The Fourth Branch of Government: Corporate Media Complicity from Miami to Iraq
by Peter Gelderloos
Many people have stated that the Media are the "fourth branch of government." What we are supposed to infer from this sentiment is that the media's responsibility to inform the populace is essential to the healthy functioning of the democracy. However, the old adage takes on a new meaning in light of the corporate media's invisible role in facilitating police brutality against protestors in Miami, the war of conquest in Iraq, and other crimes committed by the government, or by the corporations the government serves.
In Miami, which was to host the hemisphere's fat cats for the Free Trade Area of the Americas (FTAA, or "NAFTA on steroids") summit, corporate news sources became the police department's de facto Public Relations office.
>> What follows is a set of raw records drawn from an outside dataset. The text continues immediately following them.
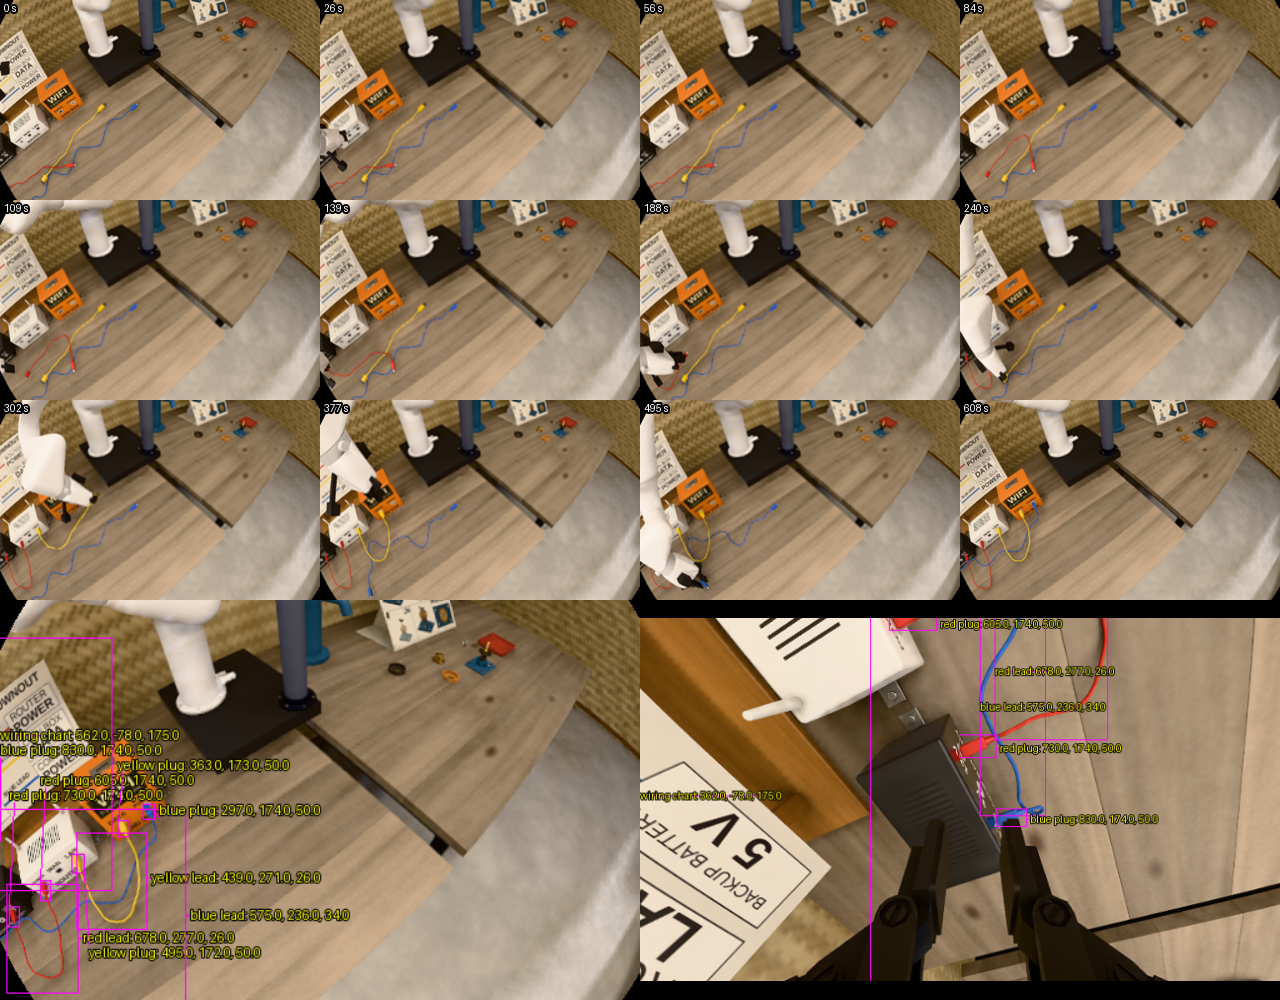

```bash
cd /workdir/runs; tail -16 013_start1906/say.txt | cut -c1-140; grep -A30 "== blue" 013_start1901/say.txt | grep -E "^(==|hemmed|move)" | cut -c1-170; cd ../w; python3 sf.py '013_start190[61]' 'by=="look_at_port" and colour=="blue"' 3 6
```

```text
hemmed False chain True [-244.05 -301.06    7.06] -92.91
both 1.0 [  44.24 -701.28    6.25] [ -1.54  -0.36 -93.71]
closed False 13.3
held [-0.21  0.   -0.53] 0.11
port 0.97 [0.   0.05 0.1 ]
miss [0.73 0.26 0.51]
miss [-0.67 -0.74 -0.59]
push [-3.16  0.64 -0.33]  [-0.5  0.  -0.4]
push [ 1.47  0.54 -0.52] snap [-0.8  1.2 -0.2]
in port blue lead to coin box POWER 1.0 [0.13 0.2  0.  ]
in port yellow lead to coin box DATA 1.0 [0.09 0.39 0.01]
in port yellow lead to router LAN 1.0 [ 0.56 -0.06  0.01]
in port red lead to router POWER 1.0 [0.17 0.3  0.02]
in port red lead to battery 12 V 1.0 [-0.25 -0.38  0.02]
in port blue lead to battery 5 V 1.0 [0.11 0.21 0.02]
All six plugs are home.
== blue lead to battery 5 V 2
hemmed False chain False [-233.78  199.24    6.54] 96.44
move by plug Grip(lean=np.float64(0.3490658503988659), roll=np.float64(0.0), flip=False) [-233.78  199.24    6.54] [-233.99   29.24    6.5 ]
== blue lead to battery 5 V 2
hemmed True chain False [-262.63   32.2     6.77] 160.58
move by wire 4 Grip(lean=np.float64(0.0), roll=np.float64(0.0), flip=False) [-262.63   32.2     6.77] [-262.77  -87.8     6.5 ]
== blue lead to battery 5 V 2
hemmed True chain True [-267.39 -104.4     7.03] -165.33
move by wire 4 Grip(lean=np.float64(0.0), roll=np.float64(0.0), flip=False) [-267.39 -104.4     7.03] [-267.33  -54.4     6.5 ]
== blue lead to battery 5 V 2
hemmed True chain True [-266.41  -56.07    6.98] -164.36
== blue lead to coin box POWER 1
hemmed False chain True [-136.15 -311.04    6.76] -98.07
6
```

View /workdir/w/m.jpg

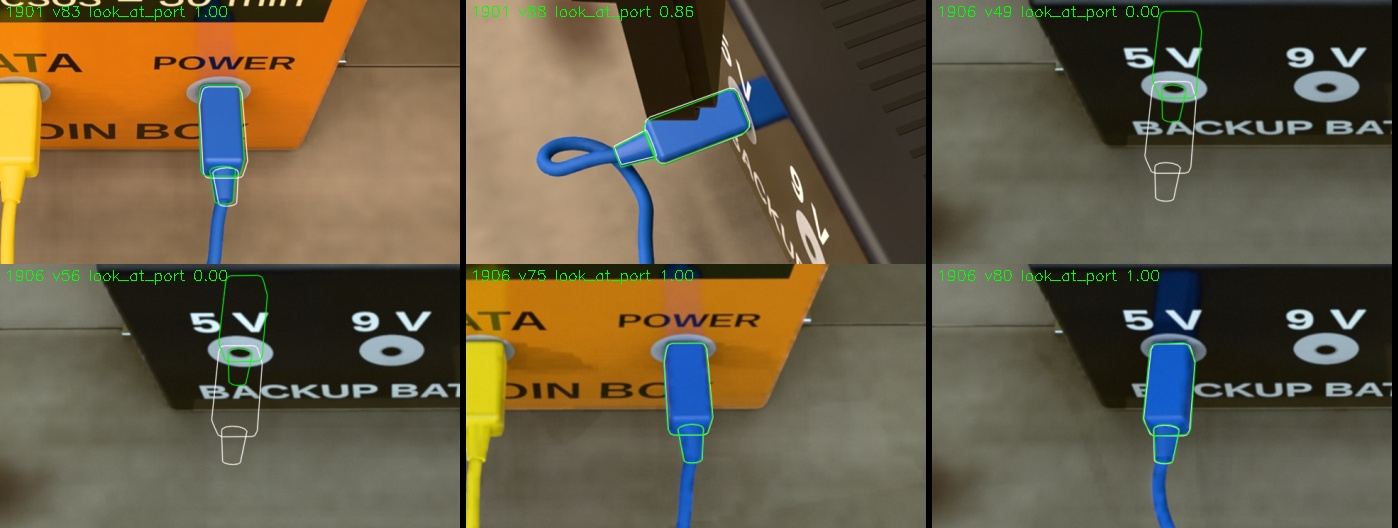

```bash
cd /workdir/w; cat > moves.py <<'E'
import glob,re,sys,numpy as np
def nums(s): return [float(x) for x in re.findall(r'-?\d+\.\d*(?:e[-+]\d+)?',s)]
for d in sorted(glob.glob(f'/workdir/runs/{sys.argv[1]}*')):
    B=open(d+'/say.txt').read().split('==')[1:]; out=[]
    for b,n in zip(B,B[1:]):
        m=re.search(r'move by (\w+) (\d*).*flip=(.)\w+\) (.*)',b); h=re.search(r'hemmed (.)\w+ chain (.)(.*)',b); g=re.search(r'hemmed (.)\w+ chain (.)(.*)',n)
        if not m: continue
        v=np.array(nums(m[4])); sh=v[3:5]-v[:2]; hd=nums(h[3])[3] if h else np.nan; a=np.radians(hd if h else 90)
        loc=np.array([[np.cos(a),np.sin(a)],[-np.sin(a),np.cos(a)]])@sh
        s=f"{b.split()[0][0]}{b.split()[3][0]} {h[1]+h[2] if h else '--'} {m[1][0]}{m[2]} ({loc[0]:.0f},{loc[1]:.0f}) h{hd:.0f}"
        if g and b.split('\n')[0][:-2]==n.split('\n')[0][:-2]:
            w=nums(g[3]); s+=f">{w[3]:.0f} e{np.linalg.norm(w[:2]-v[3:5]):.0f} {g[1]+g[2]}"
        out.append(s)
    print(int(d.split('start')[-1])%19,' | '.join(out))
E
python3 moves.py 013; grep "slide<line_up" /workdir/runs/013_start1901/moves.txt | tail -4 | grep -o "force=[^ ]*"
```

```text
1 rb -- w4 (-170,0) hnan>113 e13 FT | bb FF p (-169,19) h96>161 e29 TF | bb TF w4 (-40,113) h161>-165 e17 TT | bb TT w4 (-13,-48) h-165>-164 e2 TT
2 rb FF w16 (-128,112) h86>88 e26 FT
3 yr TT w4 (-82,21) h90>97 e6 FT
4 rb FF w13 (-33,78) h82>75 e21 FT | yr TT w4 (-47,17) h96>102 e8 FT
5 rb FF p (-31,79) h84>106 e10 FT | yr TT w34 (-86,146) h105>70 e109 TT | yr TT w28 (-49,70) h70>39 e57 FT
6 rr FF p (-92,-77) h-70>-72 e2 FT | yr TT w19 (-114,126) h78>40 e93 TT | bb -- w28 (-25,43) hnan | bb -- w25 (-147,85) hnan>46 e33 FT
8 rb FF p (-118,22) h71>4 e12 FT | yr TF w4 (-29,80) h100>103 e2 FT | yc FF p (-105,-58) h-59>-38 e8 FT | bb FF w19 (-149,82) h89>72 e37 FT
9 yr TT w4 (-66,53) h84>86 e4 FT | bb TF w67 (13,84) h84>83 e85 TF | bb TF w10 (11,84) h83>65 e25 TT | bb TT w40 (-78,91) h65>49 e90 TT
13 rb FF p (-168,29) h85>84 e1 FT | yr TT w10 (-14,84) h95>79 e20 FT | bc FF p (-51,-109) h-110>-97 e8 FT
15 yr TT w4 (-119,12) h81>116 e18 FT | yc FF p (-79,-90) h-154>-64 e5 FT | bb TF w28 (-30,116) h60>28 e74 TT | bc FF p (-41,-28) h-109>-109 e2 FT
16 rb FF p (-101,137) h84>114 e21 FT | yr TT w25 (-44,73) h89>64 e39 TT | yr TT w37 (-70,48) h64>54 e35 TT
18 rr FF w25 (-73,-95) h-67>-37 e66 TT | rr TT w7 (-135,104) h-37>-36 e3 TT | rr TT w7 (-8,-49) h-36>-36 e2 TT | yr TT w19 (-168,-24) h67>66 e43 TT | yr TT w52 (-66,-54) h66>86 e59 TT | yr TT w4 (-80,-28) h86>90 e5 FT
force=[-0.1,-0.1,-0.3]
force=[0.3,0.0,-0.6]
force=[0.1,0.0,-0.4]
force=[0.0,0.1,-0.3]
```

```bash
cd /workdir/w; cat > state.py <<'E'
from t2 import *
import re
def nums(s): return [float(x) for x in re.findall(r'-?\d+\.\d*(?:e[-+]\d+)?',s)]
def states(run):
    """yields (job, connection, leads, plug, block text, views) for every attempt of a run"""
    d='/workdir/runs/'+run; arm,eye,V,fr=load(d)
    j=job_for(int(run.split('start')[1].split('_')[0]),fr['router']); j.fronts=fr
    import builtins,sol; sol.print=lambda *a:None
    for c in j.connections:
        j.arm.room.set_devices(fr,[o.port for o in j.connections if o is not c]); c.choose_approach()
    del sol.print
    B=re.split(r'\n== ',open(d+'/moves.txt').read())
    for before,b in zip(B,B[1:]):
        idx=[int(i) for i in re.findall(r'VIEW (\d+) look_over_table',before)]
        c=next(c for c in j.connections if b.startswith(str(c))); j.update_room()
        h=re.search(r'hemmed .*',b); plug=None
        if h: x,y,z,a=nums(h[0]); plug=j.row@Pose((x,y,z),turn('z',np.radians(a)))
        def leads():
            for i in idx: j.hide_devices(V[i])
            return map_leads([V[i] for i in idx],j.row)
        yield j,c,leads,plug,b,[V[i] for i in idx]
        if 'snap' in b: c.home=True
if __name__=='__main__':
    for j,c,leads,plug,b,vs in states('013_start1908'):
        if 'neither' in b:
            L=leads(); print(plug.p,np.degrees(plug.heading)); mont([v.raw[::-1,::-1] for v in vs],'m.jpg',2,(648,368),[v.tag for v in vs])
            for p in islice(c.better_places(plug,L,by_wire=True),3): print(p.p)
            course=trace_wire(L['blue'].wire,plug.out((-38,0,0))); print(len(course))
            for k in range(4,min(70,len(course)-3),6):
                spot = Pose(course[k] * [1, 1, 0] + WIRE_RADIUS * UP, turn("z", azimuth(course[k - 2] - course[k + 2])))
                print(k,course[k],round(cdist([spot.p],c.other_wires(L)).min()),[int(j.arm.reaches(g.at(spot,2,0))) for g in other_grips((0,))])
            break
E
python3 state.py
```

For weeks in advance of the summit, and accompanying protest, corporate media in Miami uncritically broadcast police misrepresentations and fearmongering, lending a stage to threatening prophesies of hordes of "violent anarchists" who would descend on the city and cause millions of dollars in property damage. The police PR campaign was so successful that Miami police got $8.5 million from Washington, notably in Bush's $87 billion Iraq reconstruction bill, for extra security, and Police Chief Timoney got tacit permission to line the streets with 2,500 riot cops, some carrying submachine guns, and even bring out tank-like Armored Personnel Carriers.
Without all the media support, it would have been a pretty risky career move for Chief Timoney to prepare for a protest by amassing a veritable army and decking it out for battle. And the cops on the streets on November 20th and 21st had clearly been authorized to act with impunity. How else can we explain the multitude of baseless arrests, so frequent some officers were heard complaining about having to invent the charges? How can we explain the ubiquitous acts of brutality--peaceful and injured protestors being pepper sprayed in the eyes, people shot in the back with rubber bullets multiple times while dispersing, entire crowds beaten by mobs of cops, arrested activists tortured, injured, and sexually assaulted while in jail? The climate of police repression leveled against activists in Miami, suffered by nearly everyone in the streets that day, students and union organizers, teenagers and grandparents, was described by many as a "police state." International solidarity activists with experience in Palestine or Iraq compared Timoney's police state to the military occupations in those countries, and a crucial part in any police state is media complicity.
Iraq is an apt comparison in other respects. Even more dramatically than in Miami, the corporate media made government atrocities possible in Iraq. How much support would Bush have gotten for his invasion if the big corporate media channels in the US were all reporting what independent media and foreign presses were saying since January, 2003--that Iraq was not involved with Al Qaida, had no part in the September 11th attacks, had no WMDs; that all the reports saying they were building nuclear weapons were hoaxes or forgeries; and that while Hussein was guilty of many atrocities, most were committed with US support and in any case were not as numerous as the atrocities committed by US allies like Colombia or Saudi Arabia? Of course, the President and his neoconservative cabinet still had the power to carry out their war without popular approval, but it would have been a poor decision considering that even with the media lying for them, they faced some of the largest, most quickly organized anti-war protests this country has seen.
In Iraq, as elsewhere, the media represented the interests of their corporate masters, who profited immensely from the invasion. They devoted hours every day to repeating the lies justifying an invasion, and gave little or no airtime to critics exposing the fallacies in Bush's propaganda. They certainly did no objective investigating of their own, and when the invasion started, everyone from FOX to CNN to the New York Times did their best to make the war as colorful, exciting, entertaining, and antiseptic as possible. A few months later, tens of thousands of Iraqis, and hundreds of Americans, are dead, many more are injured, and a nation has been transferred from one kind of slavery to another; meanwhile its museums, archives, and infrastructure have been destroyed, and its natural resources have been given away to US corporations. Is it unreasonable to suggest that the media companies that made the invasion expedient and advantageous for the Bush administration should be held accountable for all the suffering that has resulted?
In the aftermath of the invasion, as the occupation drags on, the US body count rises, and some lies become too apparent to ignore, the corporate media (except for FOX) have largely abandoned the neoconservatives sinking ship, like rats. They have begun suggesting that the occupation of Iraq may not be in US interests (nevermind the Iraqis), again pretending to be the nation's honest conscience and the government's stern critic, when just half a year ago they had their tongues firmly lodged in Bush's large intestine. The media played the same game in Miami, airing a few criticisms after the fact, when it was too late, to sell the illusion that they were "fair and balanced."
The American mass media are indeed an essential part of the government, telling the lies and inciting the fear or apathy that are required to keep the population in line. Corporate media are more effective as propaganda agencies than officially state-run media, because they have the appearance of independence (when in actuality mass media companies are owned by the same people who own the politicians). We need to hold the media accountable. Whatever punishment is deemed fit for Chief Timoney, or Bush and Rumsfeld, should also be dealt on Tom Brokaw and Rupert Murdoch, for there is no atrocity the politicians have committed without in some way being aided by their able propagandists in the corporate media.